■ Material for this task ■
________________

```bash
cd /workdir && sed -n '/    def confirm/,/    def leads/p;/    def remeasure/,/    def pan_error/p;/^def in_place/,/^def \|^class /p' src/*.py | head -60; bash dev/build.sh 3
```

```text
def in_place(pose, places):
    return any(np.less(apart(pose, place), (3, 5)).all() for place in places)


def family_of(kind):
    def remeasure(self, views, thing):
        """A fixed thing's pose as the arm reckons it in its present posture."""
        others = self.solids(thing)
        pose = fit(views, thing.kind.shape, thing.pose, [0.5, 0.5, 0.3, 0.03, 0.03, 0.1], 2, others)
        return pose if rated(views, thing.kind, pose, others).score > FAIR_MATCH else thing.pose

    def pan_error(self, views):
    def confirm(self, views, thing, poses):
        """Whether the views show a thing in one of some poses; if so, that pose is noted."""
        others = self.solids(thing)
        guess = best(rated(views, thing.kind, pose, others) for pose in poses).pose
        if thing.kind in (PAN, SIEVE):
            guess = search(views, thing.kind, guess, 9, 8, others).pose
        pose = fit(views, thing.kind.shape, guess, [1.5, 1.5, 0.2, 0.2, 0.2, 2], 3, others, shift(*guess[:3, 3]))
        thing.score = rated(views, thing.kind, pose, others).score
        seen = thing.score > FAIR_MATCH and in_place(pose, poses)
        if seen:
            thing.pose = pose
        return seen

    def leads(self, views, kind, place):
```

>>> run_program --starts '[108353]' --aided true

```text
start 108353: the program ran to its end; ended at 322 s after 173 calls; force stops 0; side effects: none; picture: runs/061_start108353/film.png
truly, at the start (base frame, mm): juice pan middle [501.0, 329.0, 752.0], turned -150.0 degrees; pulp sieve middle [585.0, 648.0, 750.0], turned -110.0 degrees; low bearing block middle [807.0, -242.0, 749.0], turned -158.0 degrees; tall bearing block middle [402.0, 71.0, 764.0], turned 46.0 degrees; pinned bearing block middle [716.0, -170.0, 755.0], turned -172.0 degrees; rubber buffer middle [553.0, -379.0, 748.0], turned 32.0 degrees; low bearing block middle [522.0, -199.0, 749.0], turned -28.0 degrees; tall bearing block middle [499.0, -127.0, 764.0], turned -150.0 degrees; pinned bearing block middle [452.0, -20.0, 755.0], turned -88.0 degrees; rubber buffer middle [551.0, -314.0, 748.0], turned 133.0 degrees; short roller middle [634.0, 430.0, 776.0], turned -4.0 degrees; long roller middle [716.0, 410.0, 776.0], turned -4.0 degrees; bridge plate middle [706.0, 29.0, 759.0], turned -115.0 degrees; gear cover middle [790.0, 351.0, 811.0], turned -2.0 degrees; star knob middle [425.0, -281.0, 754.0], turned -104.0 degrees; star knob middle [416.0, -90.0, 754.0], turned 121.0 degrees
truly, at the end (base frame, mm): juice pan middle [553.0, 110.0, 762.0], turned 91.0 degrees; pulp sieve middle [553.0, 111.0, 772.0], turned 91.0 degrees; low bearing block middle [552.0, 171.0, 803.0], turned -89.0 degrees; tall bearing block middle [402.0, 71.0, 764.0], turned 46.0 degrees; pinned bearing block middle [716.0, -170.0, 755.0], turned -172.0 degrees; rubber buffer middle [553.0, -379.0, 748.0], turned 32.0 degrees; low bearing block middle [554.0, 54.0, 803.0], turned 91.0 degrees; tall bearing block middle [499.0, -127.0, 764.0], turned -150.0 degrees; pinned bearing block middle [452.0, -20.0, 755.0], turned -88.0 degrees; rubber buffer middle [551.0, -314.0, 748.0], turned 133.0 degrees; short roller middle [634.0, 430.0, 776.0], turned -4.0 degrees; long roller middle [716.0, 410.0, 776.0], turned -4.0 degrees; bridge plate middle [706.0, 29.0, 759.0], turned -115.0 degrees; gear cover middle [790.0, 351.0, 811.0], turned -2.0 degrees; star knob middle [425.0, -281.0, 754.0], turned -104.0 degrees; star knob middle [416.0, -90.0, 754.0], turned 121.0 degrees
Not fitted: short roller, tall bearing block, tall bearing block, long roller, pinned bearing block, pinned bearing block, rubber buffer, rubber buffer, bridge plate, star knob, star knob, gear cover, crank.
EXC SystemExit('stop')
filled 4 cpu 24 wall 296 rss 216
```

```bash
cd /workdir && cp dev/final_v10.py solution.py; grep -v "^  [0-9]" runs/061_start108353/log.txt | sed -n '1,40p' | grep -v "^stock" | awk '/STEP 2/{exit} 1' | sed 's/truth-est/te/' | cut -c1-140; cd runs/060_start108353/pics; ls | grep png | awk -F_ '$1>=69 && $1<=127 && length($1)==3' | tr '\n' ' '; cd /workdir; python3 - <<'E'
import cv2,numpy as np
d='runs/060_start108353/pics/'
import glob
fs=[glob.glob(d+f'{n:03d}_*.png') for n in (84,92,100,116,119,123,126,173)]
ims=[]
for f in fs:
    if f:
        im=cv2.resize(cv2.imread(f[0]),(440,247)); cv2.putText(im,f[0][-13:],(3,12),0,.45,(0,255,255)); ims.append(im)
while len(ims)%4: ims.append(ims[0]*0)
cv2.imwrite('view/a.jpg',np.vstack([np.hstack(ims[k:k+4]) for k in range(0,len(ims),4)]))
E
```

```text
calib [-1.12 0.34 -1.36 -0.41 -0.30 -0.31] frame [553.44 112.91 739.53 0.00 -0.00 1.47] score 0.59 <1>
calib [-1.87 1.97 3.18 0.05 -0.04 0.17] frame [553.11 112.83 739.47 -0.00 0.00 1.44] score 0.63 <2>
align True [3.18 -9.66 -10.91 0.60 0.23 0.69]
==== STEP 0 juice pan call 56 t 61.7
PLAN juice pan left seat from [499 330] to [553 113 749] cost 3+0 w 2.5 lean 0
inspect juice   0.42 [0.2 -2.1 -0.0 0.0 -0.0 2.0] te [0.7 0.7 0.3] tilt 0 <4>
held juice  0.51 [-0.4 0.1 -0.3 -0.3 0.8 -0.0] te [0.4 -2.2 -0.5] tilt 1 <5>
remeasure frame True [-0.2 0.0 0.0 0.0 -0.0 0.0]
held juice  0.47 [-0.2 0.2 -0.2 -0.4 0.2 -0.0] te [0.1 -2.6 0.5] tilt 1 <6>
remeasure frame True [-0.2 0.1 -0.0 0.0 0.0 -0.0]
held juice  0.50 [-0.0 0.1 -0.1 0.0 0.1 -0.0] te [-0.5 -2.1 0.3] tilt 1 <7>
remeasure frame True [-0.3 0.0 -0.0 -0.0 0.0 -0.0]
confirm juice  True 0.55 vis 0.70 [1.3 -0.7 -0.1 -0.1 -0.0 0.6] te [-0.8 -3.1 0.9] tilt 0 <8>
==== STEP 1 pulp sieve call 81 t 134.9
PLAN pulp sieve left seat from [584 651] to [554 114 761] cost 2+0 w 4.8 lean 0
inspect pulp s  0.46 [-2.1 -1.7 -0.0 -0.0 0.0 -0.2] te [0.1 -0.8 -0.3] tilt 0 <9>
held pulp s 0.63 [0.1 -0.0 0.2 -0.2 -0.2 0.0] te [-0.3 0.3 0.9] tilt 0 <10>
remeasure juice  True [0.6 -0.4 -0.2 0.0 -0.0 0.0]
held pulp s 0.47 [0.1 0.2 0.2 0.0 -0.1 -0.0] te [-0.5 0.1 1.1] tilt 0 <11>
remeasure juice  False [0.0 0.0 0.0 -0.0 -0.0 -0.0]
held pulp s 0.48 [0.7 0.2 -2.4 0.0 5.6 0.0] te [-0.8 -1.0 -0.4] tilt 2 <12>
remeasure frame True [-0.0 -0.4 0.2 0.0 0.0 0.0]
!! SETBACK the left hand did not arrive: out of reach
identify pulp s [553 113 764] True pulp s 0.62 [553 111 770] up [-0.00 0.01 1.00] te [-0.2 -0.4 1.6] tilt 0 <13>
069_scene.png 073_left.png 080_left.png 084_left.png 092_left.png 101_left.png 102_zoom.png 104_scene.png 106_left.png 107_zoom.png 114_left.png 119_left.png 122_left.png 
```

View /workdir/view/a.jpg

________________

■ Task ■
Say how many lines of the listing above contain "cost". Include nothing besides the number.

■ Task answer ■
2